I think a lot of us have. We treat commitment like it's something you either have or you don't — a character trait, a personality type, something you were born into. But the longer I work in people and culture, the more I think that's completely backwards.

Commitment is a daily, deliberate choice. It's the decision you make — again and again — to keep going when the novelty has worn off, when the path is longer than you expected, and when a dozen easier options are quietly waving at you from the sidelines.

Progress is usually measured in inches, not miles. And most people quit somewhere in the middle, right before the inches start adding up.

I've been guilty of this too. Early in my career I was full of ideas and genuinely terrible at finishing them. I'd pitch a new initiative with real conviction, get the buy-in, and then slowly let it drift when the hard, unglamorous implementation work began.

What saved me — and I mean this — was a manager who didn't let me off the hook. She wasn't unkind about it, but she was honest. She told me that the world had enough people who could start things. What it needed more of were people who could finish.

That landed. I still think about it.

Here's what I've come to believe about leaders specifically: commitment isn't just a productivity thing. It sits right at the heart of trust. And trust, in a team, is the thing you can't fake and can't buy back once it's gone.

When a leader commits to something — a new policy, a value they claim to hold, a person they said they'd develop — their team files it away. Not consciously, but they do. And then they watch. They watch whether the behaviour matches the statement. Whether the energy shown in the strategy session turns up in the difficult conversation three weeks later. Whether "we're investing in your growth" is still true in a tough quarter.

When it is, trust compounds. When it isn't, it erodes quietly, in ways that don't show up on engagement dashboards until they've already done real damage.

I've seen more leadership credibility lost through small, forgotten promises than through any grand failure. The little things are not little.

This is why, when I'm involved in developing leaders, I'm less interested in their vision and more interested in their track record of follow-through. Can they point to something hard they stayed with? Something that didn't go to plan, but they didn't walk away from? These are the people I want making promises to employees, because I know there's some weight behind the words.

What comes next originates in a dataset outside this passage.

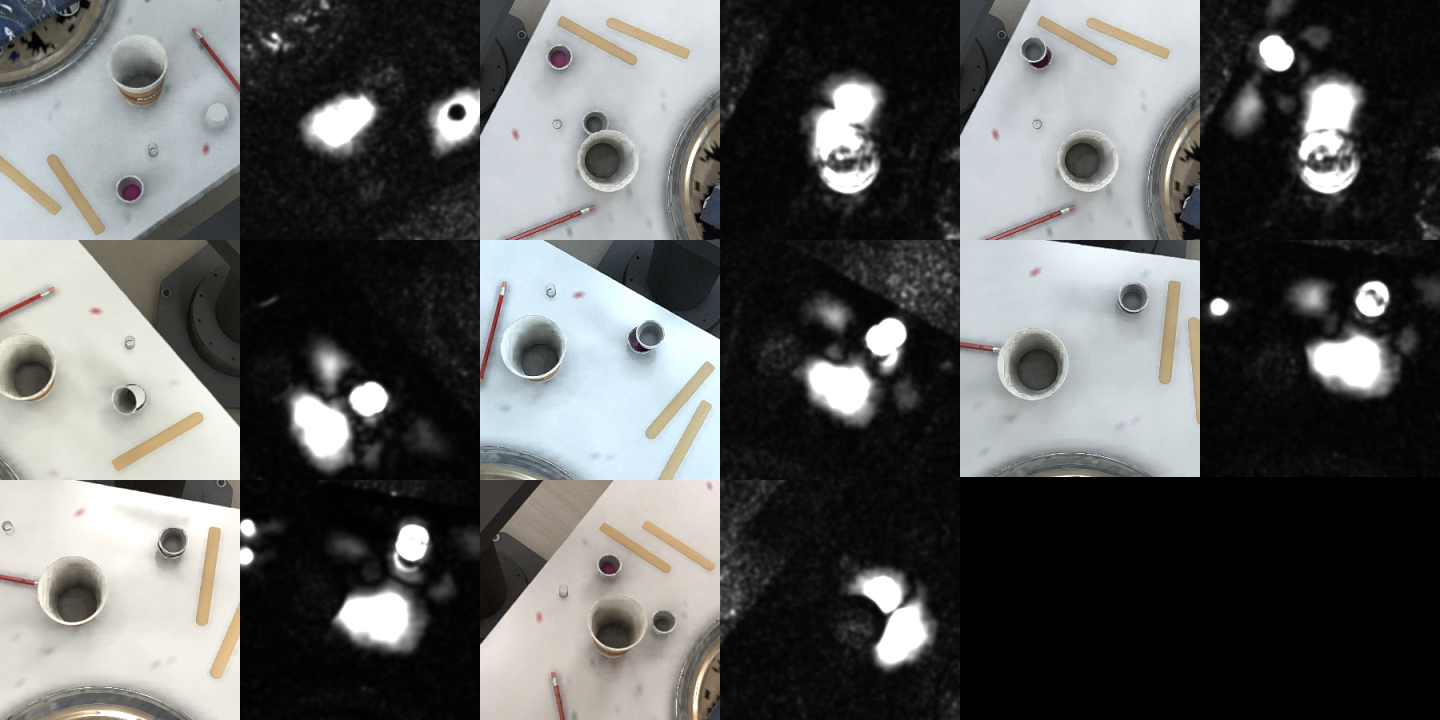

None of this is easy, by the way. I'm not going to dress it up. Staying committed — really committed, not just committed when things are going well — requires you to make peace with the fact that the dream takes time. That the results you want are somewhere further down the road than feels comfortable. That progress, for long stretches, will look like nothing at all from the outside.

Unless you plan to win the lottery, that's just the reality of building anything worth having.

So this Friday, before you close your laptop, take thirty seconds. Think about the thing you said you were going to do — for your team, for your organisation, for yourself. Not in January, necessarily. Last week is fine. Is it still alive? Are you still showing up for it?

If yes, good. Keep going. You're doing the thing that most people aren't.

If no — that's fine too. You're human. But name it honestly, reset, and decide again. Commitment doesn't ask you to be perfect. It just asks you not to quietly give up and pretend otherwise.

That's the whole practice, really. Choose again. Keep choosing.